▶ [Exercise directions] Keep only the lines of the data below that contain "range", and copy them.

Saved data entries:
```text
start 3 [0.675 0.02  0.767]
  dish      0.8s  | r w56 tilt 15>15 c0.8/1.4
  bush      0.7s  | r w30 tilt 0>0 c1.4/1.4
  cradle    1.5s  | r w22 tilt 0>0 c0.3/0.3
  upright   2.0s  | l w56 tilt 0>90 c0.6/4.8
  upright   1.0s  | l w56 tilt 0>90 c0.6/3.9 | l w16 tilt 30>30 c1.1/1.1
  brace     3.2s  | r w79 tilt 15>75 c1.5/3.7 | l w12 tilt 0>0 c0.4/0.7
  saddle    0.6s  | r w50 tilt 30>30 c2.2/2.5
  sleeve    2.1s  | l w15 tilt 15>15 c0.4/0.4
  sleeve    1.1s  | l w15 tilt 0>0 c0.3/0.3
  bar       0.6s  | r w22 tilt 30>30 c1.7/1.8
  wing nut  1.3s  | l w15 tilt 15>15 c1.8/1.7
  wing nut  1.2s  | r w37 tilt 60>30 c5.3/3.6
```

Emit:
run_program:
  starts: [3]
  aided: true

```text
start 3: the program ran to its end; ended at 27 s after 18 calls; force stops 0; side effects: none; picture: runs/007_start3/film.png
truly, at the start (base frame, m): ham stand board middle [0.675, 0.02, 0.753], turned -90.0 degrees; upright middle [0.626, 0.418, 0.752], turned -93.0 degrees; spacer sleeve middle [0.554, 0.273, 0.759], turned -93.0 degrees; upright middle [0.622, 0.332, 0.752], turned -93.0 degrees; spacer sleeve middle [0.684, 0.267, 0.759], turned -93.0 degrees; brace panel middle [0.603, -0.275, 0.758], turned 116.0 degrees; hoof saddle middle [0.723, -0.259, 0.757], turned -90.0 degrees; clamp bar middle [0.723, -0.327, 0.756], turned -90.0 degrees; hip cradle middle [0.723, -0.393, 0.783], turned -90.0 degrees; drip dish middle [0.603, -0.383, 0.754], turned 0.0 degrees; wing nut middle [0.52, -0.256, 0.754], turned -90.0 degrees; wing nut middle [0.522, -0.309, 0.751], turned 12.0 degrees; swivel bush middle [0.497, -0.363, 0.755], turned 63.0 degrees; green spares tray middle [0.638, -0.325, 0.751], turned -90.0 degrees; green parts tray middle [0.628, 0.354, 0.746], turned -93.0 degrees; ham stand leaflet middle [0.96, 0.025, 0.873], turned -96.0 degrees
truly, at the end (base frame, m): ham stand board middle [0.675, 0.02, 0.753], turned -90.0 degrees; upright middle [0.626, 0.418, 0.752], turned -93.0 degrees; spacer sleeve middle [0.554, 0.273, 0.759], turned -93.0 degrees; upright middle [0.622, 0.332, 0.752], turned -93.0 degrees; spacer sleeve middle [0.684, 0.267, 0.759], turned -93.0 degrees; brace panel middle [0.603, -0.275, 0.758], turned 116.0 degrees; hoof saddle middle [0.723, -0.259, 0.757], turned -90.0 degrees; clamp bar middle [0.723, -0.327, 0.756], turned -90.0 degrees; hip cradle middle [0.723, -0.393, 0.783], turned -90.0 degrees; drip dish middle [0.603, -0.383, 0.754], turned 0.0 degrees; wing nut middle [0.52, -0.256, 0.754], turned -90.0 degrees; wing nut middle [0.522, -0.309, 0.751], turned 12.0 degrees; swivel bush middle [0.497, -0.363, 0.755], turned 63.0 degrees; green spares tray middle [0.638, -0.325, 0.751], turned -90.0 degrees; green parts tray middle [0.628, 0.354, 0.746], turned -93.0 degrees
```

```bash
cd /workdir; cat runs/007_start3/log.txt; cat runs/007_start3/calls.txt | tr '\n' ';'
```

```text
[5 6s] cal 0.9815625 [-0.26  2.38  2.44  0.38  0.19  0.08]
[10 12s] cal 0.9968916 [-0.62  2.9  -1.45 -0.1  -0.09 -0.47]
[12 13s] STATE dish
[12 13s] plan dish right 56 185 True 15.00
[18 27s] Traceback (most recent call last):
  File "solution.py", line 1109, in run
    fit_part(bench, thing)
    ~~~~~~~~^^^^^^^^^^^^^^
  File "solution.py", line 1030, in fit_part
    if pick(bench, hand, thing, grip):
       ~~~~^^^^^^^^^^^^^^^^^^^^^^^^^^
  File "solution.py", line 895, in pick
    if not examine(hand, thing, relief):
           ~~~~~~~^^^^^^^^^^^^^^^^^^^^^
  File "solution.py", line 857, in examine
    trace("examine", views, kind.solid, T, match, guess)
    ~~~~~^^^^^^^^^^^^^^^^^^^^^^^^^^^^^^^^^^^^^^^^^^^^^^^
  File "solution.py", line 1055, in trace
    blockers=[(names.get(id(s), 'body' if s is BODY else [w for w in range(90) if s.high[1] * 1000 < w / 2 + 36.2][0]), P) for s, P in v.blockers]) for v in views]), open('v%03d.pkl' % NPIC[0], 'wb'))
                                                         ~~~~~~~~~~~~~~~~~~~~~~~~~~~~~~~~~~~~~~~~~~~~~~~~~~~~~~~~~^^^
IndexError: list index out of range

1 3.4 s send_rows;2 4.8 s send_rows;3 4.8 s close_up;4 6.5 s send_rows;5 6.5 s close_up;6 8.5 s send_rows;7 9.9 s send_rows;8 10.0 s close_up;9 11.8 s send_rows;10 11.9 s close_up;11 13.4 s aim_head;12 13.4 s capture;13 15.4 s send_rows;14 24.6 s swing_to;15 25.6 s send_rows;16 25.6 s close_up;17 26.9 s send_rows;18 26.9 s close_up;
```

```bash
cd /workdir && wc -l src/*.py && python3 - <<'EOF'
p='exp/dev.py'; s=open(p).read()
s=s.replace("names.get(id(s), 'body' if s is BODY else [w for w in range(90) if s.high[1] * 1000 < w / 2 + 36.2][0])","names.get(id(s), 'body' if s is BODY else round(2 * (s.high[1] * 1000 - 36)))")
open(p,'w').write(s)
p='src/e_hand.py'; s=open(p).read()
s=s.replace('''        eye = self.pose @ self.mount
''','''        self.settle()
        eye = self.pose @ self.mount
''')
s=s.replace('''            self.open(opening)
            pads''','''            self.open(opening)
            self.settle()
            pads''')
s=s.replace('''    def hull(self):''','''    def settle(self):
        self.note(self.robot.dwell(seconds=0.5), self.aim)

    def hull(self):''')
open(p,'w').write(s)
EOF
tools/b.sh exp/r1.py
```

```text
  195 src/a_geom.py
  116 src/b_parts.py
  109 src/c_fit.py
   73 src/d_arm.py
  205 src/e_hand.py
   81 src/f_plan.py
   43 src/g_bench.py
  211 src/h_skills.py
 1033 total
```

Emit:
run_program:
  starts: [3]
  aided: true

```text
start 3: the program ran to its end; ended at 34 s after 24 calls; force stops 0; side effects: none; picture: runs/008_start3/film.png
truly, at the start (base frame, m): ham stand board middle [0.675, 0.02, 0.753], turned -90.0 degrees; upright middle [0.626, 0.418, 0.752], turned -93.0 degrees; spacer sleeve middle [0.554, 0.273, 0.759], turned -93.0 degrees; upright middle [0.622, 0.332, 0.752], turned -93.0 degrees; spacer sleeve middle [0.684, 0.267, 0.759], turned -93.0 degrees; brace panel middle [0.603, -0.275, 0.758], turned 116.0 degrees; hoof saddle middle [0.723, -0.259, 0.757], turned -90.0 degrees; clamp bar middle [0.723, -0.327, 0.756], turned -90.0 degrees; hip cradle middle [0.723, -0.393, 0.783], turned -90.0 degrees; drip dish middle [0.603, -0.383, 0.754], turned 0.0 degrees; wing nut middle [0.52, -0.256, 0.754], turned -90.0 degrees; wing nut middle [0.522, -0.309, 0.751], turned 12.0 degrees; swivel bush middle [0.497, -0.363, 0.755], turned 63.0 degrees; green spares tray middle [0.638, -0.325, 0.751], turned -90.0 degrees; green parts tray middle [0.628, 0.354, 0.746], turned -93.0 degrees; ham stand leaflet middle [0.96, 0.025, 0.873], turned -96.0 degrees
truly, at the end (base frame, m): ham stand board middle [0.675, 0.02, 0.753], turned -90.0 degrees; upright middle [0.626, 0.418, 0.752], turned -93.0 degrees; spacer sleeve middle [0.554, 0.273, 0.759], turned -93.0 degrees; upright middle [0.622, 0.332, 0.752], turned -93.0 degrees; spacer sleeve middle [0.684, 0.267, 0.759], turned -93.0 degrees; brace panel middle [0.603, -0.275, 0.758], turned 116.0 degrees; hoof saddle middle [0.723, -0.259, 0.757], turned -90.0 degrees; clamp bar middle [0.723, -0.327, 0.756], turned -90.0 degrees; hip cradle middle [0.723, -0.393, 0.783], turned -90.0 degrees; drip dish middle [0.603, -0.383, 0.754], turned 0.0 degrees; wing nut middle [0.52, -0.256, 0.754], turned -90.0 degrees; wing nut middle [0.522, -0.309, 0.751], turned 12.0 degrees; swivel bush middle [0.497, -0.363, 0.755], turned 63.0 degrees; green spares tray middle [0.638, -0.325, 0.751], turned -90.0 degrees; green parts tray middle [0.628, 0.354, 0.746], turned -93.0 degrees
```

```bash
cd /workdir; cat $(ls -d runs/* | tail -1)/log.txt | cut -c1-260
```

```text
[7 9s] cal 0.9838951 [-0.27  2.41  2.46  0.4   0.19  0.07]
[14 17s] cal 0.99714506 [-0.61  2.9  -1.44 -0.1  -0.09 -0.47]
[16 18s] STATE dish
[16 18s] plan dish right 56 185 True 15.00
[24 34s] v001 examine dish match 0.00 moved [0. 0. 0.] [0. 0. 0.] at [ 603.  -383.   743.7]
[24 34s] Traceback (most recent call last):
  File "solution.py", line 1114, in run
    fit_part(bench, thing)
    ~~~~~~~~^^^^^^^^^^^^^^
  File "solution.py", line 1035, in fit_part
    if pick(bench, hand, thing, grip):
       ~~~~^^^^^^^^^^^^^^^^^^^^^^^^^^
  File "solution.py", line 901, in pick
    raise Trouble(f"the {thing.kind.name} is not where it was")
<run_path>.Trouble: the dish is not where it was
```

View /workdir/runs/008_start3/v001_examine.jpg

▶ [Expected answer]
    blockers=[(names.get(id(s), 'body' if s is BODY else [w for w in range(90) if s.high[1] * 1000 < w / 2 + 36.2][0]), P) for s, P in v.blockers]) for v in views]), open('v%03d.pkl' % NPIC[0], 'wb'))
IndexError: list index out of range
s=s.replace("names.get(id(s), 'body' if s is BODY else [w for w in range(90) if s.high[1] * 1000 < w / 2 + 36.2][0])","names.get(id(s), 'body' if s is BODY else round(2 * (s.high[1] * 1000 - 36)))")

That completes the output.